According to its official rating, the Mitsu PHEV will cost you $1,316 in fuel a year. That compares to $1,856 for the all-gas version. But that doesn’t tell the whole story. With up to 35 kilometres of electric-only range, in one month-long city-only test, I managed to eke out a 1.5 L/100 km average. Even on the highway, it sipped but 7.2 L/100 km from the 2.0-litre Atkinson-cycle four, mighty impressive for an almost midsize SUV that doesn’t lack for power. For those looking for an affordable hybrid that combines inner-city frugality with long-range convenience, all mated to the go-anywhere, do-anything utility of an SUV, the Outlander PHEV is the best game in town.
New price for affordable luxury
Thanks to a recent price reduction — not just a rebate but an actual reduction in MSRP — of $4,600, the new king of the cost-effective luxury hybrids has got to be Lexus NX 300h. With a combined fuel consumption of just 7.5 L/100 km, the electrified luxury sport cute makes many a compact sedan look spendthrift and completely smacks down its gas-only NX 300 sibling, its 9.7 litres per 100 klicks seems positively gas-guzzling by comparison. That adds up to a fuel savings of $740 a year — a reduction of almost a third — which means, thanks to Lexus Canada’s recent price cut to $46,650, the upgrade from lowly NX 300 ($44,150) to hybridized 300h will pay for itself in just 3.4 years.
The 300h is no slouch, either, its 194-hp Hybrid Synergy Drive plenty peppy. It’s also roomy inside and, as we’ve found out in recent road tests, pretty darned luxurious considering its price point. It is worth noting, however, that that 2020 price cut does see things like the sunroof and power tailgate move from the standard features list into optional packages. Nothing, not even consuming less fuel, comes without a price.
The whole family wants to go green
Despite this whole trend to three-row SUVs as the family haulers of choice, nothing beats a minivan for moving people. And probably the best minivan — certainly the greenest — available is Chrysler’s Pacifica Hybrid. Mating seating for seven with a plug-in powertrain that combines an Atkinson-cycle 3.6L V6 and two electric motors, the Pacifica Hybrid is rated by Transport Canada for 2.9 Le/100 km and, thanks to its 16 kilowatt-hour battery, it will travel up to 51 kilometres on electricity alone.

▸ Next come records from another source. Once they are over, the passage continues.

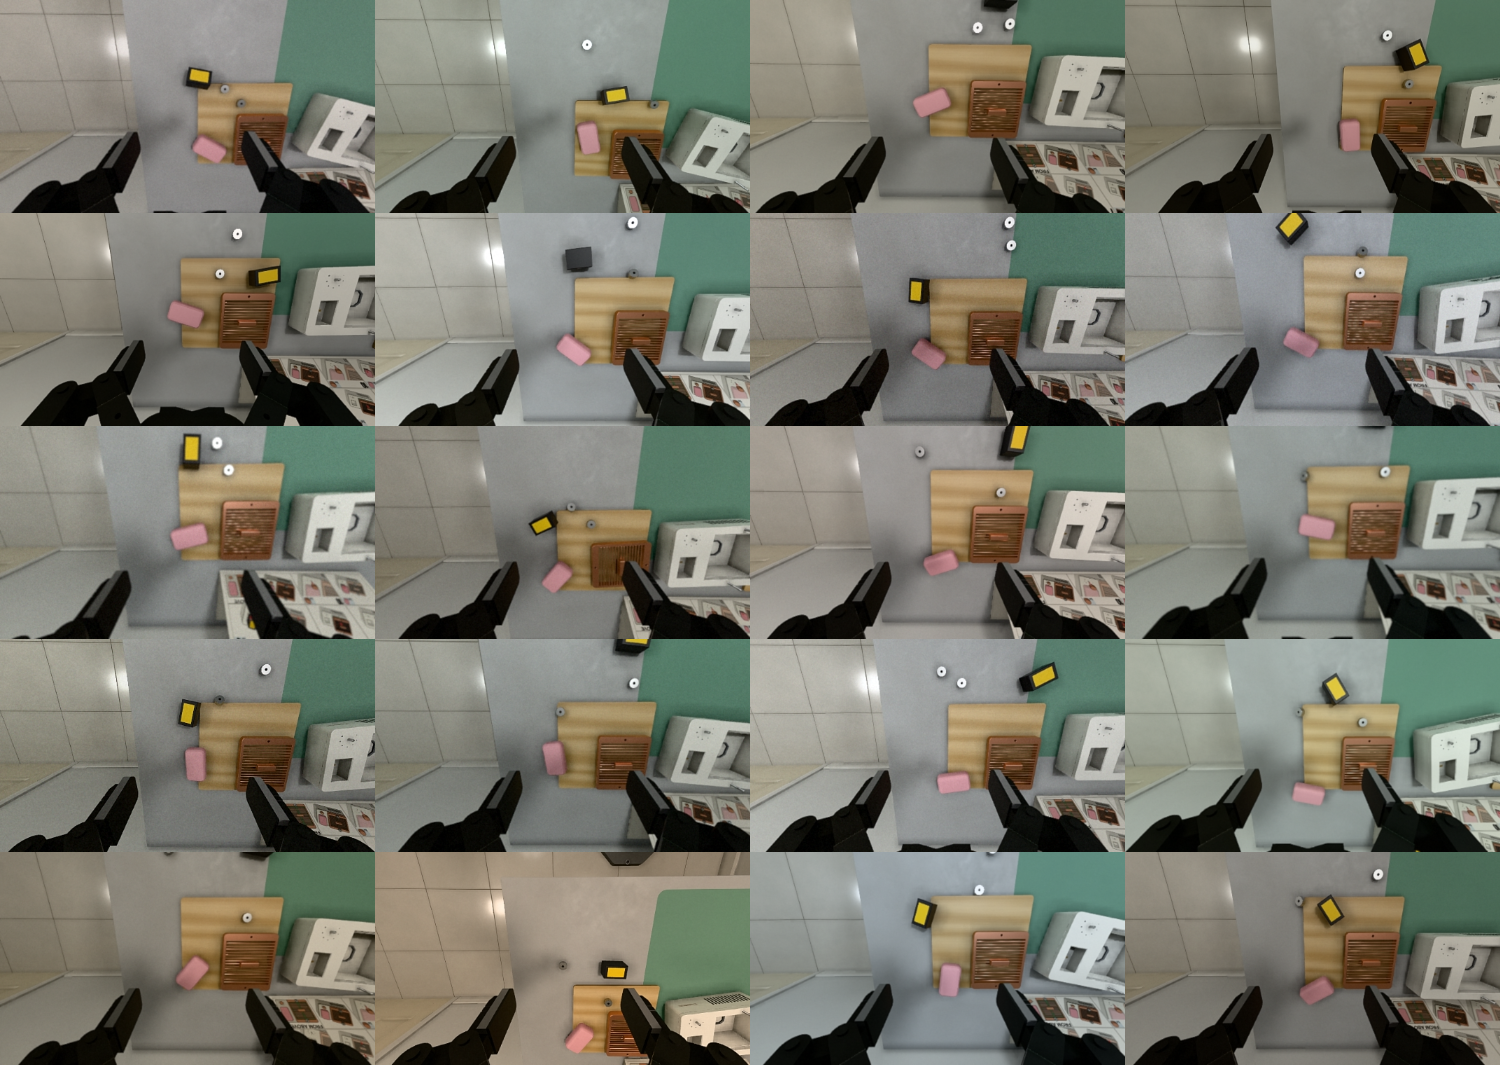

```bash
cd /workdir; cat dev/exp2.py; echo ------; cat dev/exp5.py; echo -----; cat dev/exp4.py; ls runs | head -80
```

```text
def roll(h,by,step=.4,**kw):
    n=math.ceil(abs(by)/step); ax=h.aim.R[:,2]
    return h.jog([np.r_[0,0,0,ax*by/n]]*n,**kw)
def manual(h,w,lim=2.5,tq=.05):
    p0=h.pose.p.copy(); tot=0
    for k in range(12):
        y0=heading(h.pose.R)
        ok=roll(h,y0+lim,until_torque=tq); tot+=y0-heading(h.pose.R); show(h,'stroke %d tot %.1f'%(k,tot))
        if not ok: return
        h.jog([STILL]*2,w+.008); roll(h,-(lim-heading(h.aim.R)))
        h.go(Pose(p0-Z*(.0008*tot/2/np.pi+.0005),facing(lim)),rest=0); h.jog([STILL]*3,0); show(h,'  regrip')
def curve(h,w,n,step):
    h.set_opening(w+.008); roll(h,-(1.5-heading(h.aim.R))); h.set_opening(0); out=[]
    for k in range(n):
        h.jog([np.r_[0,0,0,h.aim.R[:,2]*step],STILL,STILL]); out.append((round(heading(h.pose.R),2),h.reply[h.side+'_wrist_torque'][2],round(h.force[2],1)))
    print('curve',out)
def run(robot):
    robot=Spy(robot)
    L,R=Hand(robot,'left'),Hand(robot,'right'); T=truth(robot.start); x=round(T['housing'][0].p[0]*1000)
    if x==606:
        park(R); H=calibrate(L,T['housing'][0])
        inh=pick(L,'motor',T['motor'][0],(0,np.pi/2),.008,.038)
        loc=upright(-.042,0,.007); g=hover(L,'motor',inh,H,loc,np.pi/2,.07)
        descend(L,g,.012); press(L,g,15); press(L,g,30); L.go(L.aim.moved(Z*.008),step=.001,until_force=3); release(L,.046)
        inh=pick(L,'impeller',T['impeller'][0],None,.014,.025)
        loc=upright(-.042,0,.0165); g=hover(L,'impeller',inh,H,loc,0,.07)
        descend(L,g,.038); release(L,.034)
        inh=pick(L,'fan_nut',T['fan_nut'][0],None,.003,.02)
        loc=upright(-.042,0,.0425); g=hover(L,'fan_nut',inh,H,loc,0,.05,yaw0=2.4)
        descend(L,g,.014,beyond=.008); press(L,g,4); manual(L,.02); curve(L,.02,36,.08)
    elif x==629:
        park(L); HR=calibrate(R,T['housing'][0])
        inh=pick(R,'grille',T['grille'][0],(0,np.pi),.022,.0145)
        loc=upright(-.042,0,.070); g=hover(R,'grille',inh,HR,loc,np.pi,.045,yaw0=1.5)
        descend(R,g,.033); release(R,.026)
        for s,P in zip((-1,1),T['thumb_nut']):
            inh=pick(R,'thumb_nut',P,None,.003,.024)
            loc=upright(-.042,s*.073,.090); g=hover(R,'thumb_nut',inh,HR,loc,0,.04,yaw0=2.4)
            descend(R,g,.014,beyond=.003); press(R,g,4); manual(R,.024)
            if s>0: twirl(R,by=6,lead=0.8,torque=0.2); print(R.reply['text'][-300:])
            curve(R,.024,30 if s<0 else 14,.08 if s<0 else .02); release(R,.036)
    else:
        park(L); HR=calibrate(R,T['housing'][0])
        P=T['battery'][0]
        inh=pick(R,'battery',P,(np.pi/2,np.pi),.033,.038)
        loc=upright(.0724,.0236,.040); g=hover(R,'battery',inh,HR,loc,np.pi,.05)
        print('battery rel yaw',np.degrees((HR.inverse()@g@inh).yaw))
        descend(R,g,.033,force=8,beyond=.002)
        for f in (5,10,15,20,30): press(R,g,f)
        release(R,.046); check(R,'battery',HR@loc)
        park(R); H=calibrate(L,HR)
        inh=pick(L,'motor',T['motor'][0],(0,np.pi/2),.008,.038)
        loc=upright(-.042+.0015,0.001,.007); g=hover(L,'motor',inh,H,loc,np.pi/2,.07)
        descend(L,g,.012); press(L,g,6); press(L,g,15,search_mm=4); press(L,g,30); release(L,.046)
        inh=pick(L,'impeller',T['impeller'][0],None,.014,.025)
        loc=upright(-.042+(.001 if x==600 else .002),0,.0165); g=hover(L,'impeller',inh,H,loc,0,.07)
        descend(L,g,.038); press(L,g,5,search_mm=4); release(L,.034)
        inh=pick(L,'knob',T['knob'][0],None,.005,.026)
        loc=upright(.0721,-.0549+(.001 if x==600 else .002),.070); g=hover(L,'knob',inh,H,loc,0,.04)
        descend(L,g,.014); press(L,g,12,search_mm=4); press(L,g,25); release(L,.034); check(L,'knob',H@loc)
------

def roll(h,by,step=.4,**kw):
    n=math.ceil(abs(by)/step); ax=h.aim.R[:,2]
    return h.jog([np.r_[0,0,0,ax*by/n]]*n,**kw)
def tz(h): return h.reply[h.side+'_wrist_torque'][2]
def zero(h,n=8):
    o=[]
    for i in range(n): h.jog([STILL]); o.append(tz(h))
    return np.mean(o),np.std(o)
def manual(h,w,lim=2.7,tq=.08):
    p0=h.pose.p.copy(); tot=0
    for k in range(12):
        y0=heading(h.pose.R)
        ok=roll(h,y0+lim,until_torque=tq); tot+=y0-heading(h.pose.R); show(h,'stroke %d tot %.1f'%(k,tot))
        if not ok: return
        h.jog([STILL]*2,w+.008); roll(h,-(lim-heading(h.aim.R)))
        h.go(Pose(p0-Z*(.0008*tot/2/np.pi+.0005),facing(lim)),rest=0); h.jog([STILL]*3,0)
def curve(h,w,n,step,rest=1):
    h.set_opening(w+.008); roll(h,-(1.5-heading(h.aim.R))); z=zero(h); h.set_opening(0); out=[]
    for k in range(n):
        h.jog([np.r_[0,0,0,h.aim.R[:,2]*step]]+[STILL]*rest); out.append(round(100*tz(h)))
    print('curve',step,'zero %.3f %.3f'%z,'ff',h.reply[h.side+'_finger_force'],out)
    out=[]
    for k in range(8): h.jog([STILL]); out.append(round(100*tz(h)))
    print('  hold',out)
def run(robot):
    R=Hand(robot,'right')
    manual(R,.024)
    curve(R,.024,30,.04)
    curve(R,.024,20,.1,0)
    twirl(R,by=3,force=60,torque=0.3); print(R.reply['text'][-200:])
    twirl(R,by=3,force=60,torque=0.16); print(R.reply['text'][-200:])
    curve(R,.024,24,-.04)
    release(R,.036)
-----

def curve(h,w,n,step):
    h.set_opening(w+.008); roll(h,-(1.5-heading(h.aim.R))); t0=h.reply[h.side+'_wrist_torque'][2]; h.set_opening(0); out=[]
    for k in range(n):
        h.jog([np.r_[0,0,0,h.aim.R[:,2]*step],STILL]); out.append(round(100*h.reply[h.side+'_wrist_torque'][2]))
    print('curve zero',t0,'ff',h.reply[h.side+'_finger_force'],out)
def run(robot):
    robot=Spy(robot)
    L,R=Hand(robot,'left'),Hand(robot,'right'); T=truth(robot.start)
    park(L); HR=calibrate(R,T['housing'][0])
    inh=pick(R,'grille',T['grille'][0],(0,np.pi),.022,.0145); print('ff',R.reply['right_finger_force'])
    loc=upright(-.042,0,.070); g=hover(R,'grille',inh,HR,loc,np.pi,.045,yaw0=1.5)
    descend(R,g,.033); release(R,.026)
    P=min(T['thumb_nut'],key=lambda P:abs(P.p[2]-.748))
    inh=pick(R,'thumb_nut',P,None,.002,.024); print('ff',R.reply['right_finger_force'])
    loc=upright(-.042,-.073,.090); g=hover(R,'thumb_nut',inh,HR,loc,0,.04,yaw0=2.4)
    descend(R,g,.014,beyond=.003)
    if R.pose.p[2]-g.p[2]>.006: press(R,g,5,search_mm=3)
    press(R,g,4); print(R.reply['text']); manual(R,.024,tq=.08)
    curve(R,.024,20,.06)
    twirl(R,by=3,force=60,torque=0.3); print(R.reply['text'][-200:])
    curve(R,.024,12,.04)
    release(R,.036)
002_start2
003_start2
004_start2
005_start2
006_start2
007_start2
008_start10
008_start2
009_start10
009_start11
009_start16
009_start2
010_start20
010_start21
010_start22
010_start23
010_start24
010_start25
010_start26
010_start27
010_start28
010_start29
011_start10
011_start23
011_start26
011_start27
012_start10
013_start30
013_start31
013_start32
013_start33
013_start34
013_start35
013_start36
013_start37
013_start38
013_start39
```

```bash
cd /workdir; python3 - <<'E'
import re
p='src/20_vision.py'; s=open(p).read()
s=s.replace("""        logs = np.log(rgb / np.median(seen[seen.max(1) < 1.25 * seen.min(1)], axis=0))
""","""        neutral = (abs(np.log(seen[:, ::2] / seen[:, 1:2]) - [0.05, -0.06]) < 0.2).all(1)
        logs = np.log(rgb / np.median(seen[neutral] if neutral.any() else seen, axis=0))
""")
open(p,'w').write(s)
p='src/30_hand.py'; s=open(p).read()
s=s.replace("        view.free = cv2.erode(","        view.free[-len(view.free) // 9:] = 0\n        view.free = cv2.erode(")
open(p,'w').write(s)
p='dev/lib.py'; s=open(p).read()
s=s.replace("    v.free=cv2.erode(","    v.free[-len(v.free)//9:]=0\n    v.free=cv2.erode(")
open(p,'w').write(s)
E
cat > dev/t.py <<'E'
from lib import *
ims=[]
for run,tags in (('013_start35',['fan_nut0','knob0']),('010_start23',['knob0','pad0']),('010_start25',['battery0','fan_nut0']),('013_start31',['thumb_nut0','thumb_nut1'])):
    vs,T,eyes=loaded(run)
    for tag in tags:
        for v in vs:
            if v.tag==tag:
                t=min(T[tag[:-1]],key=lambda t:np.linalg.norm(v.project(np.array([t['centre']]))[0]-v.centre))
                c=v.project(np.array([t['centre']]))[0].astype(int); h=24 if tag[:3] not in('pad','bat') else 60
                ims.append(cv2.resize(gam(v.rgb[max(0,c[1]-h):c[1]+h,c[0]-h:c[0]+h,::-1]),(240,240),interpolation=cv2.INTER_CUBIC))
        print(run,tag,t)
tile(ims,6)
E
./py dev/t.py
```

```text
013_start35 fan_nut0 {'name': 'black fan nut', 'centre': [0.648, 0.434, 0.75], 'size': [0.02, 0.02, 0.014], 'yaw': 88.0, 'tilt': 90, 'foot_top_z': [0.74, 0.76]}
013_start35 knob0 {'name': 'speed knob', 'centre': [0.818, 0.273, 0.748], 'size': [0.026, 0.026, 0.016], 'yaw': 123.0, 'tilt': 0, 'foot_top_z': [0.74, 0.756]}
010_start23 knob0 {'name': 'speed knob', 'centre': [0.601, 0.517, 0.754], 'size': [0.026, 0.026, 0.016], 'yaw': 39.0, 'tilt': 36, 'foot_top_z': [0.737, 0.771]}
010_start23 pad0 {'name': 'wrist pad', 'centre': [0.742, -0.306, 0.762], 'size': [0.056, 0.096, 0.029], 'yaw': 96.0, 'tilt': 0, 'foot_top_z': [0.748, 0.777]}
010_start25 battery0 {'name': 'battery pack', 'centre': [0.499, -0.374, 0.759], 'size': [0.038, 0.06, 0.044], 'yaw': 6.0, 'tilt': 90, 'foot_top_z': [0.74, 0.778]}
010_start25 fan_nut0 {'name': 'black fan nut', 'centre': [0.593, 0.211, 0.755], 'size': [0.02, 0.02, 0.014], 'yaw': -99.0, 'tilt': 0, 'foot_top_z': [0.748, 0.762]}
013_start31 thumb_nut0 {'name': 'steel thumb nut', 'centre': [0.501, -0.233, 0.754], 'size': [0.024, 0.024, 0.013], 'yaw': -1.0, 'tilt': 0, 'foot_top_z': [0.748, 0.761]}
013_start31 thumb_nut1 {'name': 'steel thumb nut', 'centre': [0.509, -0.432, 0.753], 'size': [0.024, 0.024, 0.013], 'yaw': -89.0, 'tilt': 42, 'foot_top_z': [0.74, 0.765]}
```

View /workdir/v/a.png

Like I said, it is the greenest minivan available and the $1,043 it costs to operate every year clearly undercuts such stalwarts as Honda’s Odyssey ($2,183) the Toyota Sienna ($2,203) and is less than half of what it costs to drive the non-hybrid Pacifica ($2,224) for a year. In fact, that’s even less than it costs to fuel the little, bitty Corolla Hybrid for a year.
The Pacifica also comes with FCA’s excellent UConnect infotainment system and, of course, cavernous cargo carrying ability. That said, the hybrid version only comes in a seven-seater format (unlike the gas-only version, which can be had with seating for eight) and loses the Stow ‘n Go cargo area. Consumer Reports sees this as a benefit because the actual seats are comfier, but the best thing about the electrified Pacifica is that, thanks to Trudeau’s $5,000 zero-emissions rebate and an extra $3,000 in incentives from FCA itself, you can slide into a 2019 Pacifica Hybrid for as little as $44,571, making it a bargain as well as environmentally friendly.